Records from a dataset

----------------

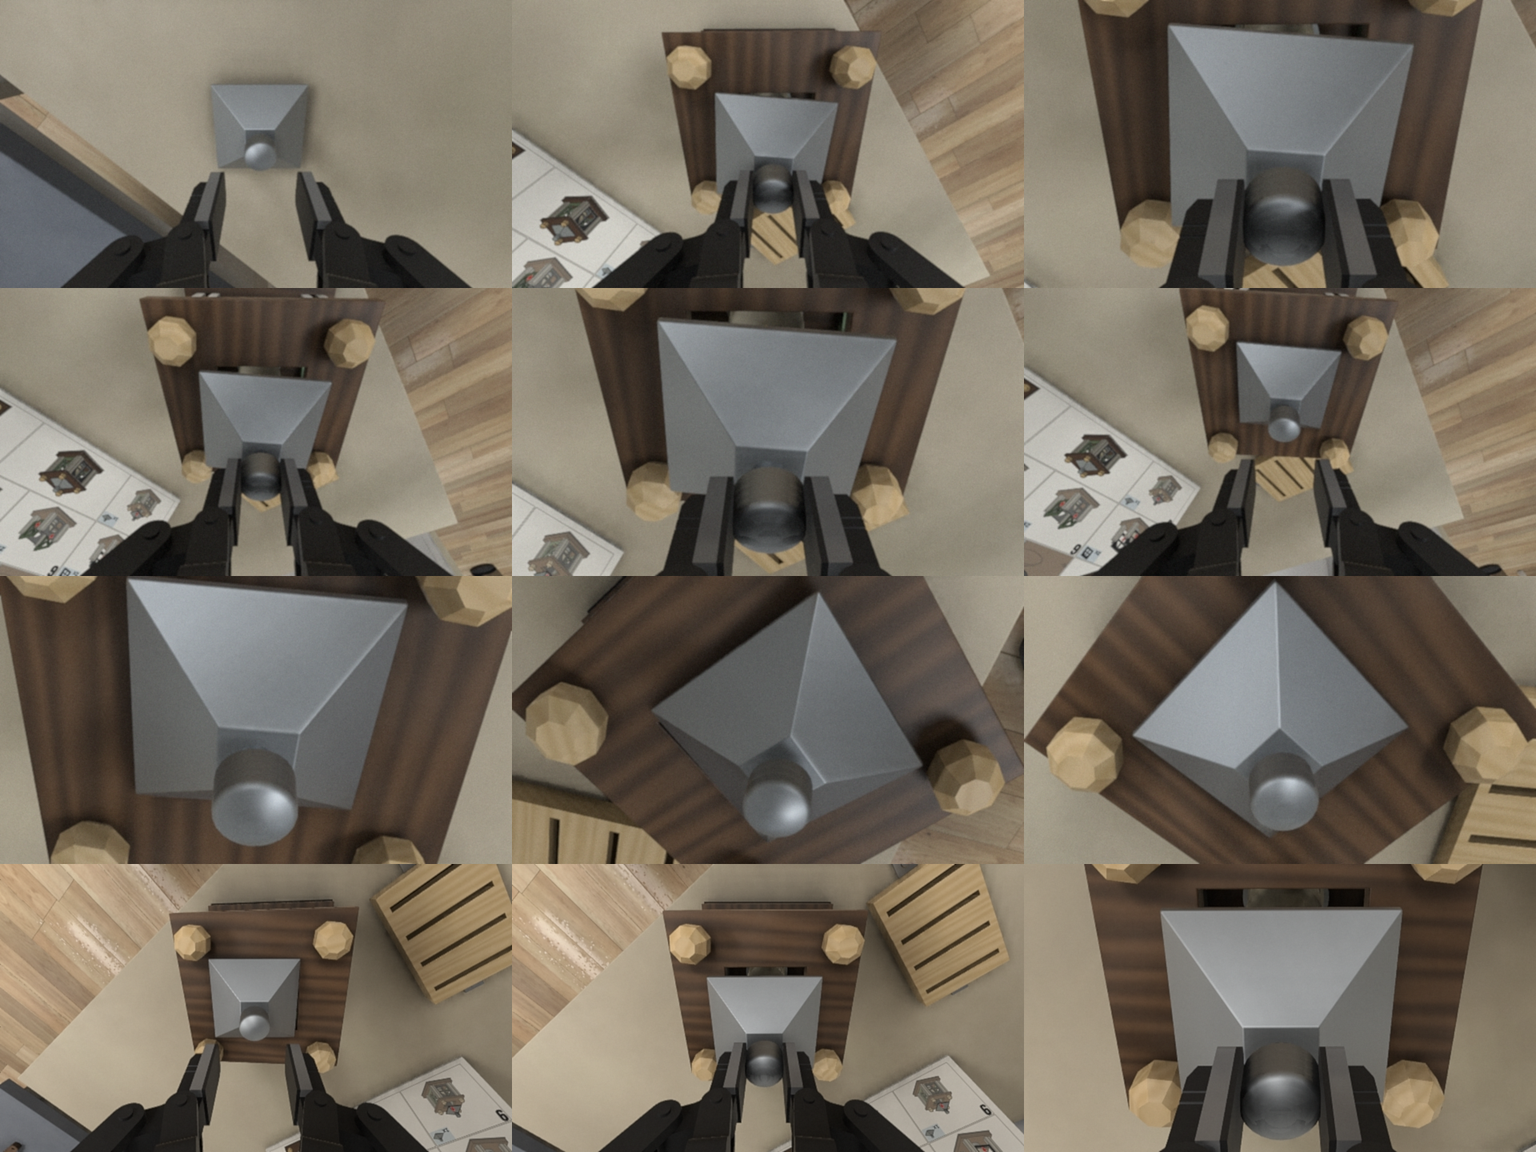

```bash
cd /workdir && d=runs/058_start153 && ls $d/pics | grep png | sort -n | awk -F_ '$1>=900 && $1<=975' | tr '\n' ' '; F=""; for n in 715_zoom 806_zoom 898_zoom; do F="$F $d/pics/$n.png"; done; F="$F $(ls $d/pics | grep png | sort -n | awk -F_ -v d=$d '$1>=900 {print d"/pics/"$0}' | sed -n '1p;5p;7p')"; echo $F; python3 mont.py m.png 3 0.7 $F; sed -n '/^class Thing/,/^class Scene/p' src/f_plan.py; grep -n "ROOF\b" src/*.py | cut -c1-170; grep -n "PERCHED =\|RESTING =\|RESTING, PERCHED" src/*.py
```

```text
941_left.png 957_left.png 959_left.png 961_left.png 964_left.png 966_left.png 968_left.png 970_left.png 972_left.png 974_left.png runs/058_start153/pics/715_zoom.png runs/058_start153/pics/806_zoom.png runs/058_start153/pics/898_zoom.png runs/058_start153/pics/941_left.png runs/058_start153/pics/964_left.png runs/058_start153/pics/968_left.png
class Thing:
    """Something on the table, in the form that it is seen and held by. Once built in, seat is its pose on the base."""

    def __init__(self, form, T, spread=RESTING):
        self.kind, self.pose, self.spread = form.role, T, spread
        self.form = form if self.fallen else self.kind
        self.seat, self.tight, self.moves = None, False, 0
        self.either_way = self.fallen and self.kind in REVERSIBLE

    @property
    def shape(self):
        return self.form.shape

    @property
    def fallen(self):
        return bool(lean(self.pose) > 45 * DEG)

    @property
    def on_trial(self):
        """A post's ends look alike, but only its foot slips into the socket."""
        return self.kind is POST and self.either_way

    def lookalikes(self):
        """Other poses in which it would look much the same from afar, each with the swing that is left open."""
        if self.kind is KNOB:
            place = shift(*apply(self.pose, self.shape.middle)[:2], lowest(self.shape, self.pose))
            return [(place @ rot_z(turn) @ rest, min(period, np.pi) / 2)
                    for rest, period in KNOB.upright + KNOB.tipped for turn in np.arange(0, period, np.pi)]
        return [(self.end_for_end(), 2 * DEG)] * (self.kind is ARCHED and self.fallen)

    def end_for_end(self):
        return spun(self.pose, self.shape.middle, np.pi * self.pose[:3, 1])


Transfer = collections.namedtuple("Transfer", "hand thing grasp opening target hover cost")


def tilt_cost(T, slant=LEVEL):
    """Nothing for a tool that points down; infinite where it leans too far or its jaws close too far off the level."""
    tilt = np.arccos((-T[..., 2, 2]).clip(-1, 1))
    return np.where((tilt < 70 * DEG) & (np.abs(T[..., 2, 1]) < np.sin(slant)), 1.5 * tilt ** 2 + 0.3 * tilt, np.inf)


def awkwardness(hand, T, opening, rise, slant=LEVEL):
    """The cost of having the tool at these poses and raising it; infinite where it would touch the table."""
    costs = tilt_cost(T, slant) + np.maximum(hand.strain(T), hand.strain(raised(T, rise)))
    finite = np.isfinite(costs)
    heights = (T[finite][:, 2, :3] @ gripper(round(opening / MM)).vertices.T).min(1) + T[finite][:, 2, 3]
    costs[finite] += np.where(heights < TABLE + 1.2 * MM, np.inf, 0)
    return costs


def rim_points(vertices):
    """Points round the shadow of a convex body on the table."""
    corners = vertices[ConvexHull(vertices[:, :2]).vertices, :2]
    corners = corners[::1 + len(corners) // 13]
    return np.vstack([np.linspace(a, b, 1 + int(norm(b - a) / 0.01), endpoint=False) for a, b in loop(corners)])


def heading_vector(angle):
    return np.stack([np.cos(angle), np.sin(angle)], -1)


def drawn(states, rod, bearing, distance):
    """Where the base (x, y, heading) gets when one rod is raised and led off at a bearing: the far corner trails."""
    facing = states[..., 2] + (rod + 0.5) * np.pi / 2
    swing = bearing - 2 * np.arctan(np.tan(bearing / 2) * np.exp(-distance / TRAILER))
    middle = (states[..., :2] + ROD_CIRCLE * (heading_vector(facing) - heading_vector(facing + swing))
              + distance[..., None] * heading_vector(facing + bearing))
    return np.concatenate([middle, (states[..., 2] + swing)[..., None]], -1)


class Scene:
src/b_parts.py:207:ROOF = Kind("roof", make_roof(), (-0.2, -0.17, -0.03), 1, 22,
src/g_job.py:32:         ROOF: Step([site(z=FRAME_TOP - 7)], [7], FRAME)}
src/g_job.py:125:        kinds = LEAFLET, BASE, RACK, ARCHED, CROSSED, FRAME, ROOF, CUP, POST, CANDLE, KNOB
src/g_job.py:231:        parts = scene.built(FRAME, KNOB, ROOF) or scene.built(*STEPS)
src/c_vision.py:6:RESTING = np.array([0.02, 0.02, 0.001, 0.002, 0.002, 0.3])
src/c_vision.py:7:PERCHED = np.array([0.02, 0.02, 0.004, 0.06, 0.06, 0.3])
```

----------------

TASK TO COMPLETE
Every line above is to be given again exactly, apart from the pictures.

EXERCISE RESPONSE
```bash
cd /workdir && d=runs/058_start153 && ls $d/pics | grep png | sort -n | awk -F_ '$1>=900 && $1<=975' | tr '\n' ' '; F=""; for n in 715_zoom 806_zoom 898_zoom; do F="$F $d/pics/$n.png"; done; F="$F $(ls $d/pics | grep png | sort -n | awk -F_ -v d=$d '$1>=900 {print d"/pics/"$0}' | sed -n '1p;5p;7p')"; echo $F; python3 mont.py m.png 3 0.7 $F; sed -n '/^class Thing/,/^class Scene/p' src/f_plan.py; grep -n "ROOF\b" src/*.py | cut -c1-170; grep -n "PERCHED =\|RESTING =\|RESTING, PERCHED" src/*.py
```

```text
941_left.png 957_left.png 959_left.png 961_left.png 964_left.png 966_left.png 968_left.png 970_left.png 972_left.png 974_left.png runs/058_start153/pics/715_zoom.png runs/058_start153/pics/806_zoom.png runs/058_start153/pics/898_zoom.png runs/058_start153/pics/941_left.png runs/058_start153/pics/964_left.png runs/058_start153/pics/968_left.png
class Thing:
    """Something on the table, in the form that it is seen and held by. Once built in, seat is its pose on the base."""

    def __init__(self, form, T, spread=RESTING):
        self.kind, self.pose, self.spread = form.role, T, spread
        self.form = form if self.fallen else self.kind
        self.seat, self.tight, self.moves = None, False, 0
        self.either_way = self.fallen and self.kind in REVERSIBLE

    @property
    def shape(self):
        return self.form.shape

    @property
    def fallen(self):
        return bool(lean(self.pose) > 45 * DEG)

    @property
    def on_trial(self):
        """A post's ends look alike, but only its foot slips into the socket."""
        return self.kind is POST and self.either_way

    def lookalikes(self):
        """Other poses in which it would look much the same from afar, each with the swing that is left open."""
        if self.kind is KNOB:
            place = shift(*apply(self.pose, self.shape.middle)[:2], lowest(self.shape, self.pose))
            return [(place @ rot_z(turn) @ rest, min(period, np.pi) / 2)
                    for rest, period in KNOB.upright + KNOB.tipped for turn in np.arange(0, period, np.pi)]
        return [(self.end_for_end(), 2 * DEG)] * (self.kind is ARCHED and self.fallen)

    def end_for_end(self):
        return spun(self.pose, self.shape.middle, np.pi * self.pose[:3, 1])


Transfer = collections.namedtuple("Transfer", "hand thing grasp opening target hover cost")


def tilt_cost(T, slant=LEVEL):
    """Nothing for a tool that points down; infinite where it leans too far or its jaws close too far off the level."""
    tilt = np.arccos((-T[..., 2, 2]).clip(-1, 1))
    return np.where((tilt < 70 * DEG) & (np.abs(T[..., 2, 1]) < np.sin(slant)), 1.5 * tilt ** 2 + 0.3 * tilt, np.inf)


def awkwardness(hand, T, opening, rise, slant=LEVEL):
    """The cost of having the tool at these poses and raising it; infinite where it would touch the table."""
    costs = tilt_cost(T, slant) + np.maximum(hand.strain(T), hand.strain(raised(T, rise)))
    finite = np.isfinite(costs)
    heights = (T[finite][:, 2, :3] @ gripper(round(opening / MM)).vertices.T).min(1) + T[finite][:, 2, 3]
    costs[finite] += np.where(heights < TABLE + 1.2 * MM, np.inf, 0)
    return costs


def rim_points(vertices):
    """Points round the shadow of a convex body on the table."""
    corners = vertices[ConvexHull(vertices[:, :2]).vertices, :2]
    corners = corners[::1 + len(corners) // 13]
    return np.vstack([np.linspace(a, b, 1 + int(norm(b - a) / 0.01), endpoint=False) for a, b in loop(corners)])


def heading_vector(angle):
    return np.stack([np.cos(angle), np.sin(angle)], -1)


def drawn(states, rod, bearing, distance):
    """Where the base (x, y, heading) gets when one rod is raised and led off at a bearing: the far corner trails."""
    facing = states[..., 2] + (rod + 0.5) * np.pi / 2
    swing = bearing - 2 * np.arctan(np.tan(bearing / 2) * np.exp(-distance / TRAILER))
    middle = (states[..., :2] + ROD_CIRCLE * (heading_vector(facing) - heading_vector(facing + swing))
              + distance[..., None] * heading_vector(facing + bearing))
    return np.concatenate([middle, (states[..., 2] + swing)[..., None]], -1)


class Scene:
src/b_parts.py:207:ROOF = Kind("roof", make_roof(), (-0.2, -0.17, -0.03), 1, 22,
src/g_job.py:32:         ROOF: Step([site(z=FRAME_TOP - 7)], [7], FRAME)}
src/g_job.py:125:        kinds = LEAFLET, BASE, RACK, ARCHED, CROSSED, FRAME, ROOF, CUP, POST, CANDLE, KNOB
src/g_job.py:231:        parts = scene.built(FRAME, KNOB, ROOF) or scene.built(*STEPS)
src/c_vision.py:6:RESTING = np.array([0.02, 0.02, 0.001, 0.002, 0.002, 0.3])
src/c_vision.py:7:PERCHED = np.array([0.02, 0.02, 0.004, 0.06, 0.06, 0.3])
```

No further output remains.